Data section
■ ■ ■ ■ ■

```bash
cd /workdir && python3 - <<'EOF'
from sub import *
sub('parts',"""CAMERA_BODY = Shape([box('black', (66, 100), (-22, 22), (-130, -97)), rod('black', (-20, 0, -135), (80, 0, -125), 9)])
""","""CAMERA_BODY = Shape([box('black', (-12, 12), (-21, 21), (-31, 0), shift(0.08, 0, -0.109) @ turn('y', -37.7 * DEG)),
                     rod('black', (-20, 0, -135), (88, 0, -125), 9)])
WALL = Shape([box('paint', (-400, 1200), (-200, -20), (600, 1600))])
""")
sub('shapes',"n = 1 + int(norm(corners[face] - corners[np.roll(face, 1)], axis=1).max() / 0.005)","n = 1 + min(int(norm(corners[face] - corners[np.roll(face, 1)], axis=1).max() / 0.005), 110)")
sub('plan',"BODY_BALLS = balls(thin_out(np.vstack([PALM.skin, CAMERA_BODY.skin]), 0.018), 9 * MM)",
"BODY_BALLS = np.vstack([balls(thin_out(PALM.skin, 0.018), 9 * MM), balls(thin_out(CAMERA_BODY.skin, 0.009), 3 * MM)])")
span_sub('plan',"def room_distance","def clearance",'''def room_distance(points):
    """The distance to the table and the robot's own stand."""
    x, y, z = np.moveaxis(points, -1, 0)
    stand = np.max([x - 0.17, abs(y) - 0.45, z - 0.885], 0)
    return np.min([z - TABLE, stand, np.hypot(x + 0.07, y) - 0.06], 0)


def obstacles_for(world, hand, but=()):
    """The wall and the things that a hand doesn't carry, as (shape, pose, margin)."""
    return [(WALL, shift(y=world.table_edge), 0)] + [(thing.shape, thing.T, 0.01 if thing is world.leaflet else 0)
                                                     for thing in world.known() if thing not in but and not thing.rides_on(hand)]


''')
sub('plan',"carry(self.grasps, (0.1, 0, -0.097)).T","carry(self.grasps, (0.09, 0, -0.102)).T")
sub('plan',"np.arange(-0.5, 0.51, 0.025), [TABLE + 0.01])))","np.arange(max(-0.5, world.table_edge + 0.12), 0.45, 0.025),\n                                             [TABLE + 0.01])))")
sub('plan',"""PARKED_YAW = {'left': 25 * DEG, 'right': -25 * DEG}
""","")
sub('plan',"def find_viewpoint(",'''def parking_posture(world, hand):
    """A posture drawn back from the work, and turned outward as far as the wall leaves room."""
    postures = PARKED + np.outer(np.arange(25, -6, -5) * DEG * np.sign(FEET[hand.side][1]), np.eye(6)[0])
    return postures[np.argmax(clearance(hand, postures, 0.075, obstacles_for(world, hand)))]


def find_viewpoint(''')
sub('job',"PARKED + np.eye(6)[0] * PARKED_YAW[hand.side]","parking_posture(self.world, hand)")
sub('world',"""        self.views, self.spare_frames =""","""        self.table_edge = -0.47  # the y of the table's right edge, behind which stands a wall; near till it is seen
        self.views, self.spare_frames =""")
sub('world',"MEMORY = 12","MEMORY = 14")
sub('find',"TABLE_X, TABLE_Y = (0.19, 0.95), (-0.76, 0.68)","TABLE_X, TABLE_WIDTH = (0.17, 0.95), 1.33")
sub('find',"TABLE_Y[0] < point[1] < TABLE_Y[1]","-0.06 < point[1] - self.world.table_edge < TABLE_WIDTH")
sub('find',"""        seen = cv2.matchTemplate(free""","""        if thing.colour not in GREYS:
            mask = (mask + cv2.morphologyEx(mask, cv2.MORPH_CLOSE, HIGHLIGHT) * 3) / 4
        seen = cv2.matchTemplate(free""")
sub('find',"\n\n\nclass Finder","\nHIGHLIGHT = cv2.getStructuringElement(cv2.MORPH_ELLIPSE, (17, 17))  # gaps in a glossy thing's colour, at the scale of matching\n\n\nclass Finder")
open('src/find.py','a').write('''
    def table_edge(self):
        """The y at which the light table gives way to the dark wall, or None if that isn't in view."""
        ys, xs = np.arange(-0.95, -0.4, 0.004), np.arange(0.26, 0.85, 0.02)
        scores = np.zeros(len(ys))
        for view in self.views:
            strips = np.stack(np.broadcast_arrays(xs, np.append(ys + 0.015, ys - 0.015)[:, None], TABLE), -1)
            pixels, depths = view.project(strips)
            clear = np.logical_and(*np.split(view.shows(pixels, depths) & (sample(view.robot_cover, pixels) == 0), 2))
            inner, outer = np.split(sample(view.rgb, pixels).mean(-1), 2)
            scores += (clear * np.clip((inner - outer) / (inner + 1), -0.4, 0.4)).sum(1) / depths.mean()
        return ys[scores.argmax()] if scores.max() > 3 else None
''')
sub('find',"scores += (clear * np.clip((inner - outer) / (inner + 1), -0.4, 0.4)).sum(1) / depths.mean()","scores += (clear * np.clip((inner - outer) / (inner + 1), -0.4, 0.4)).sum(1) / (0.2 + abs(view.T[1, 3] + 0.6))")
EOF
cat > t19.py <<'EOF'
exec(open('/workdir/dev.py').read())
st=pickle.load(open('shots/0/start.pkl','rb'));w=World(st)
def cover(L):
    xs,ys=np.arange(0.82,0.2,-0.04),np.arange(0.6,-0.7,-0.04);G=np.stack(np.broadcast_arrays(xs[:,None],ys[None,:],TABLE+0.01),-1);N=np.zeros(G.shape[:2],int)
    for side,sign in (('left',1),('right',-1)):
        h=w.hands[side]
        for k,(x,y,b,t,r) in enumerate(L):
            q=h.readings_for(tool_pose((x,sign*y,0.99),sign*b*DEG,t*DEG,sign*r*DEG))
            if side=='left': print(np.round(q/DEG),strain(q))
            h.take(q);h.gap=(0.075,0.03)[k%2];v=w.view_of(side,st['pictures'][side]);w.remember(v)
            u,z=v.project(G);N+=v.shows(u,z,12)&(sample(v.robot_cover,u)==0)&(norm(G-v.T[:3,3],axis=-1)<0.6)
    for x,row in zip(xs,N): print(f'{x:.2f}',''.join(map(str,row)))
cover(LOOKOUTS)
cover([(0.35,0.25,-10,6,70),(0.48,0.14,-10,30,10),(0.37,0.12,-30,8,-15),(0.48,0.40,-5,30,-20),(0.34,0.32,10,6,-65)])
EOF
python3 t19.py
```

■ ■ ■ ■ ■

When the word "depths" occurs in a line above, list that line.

            pixels, depths = view.project(strips)
            clear = np.logical_and(*np.split(view.shows(pixels, depths) & (sample(view.robot_cover, pixels) == 0), 2))
            scores += (clear * np.clip((inner - outer) / (inner + 1), -0.4, 0.4)).sum(1) / depths.mean()
sub('find',"scores += (clear * np.clip((inner - outer) / (inner + 1), -0.4, 0.4)).sum(1) / depths.mean()","scores += (clear * np.clip((inner - outer) / (inner + 1), -0.4, 0.4)).sum(1) / (0.2 + abs(view.T[1, 3] + 0.6))")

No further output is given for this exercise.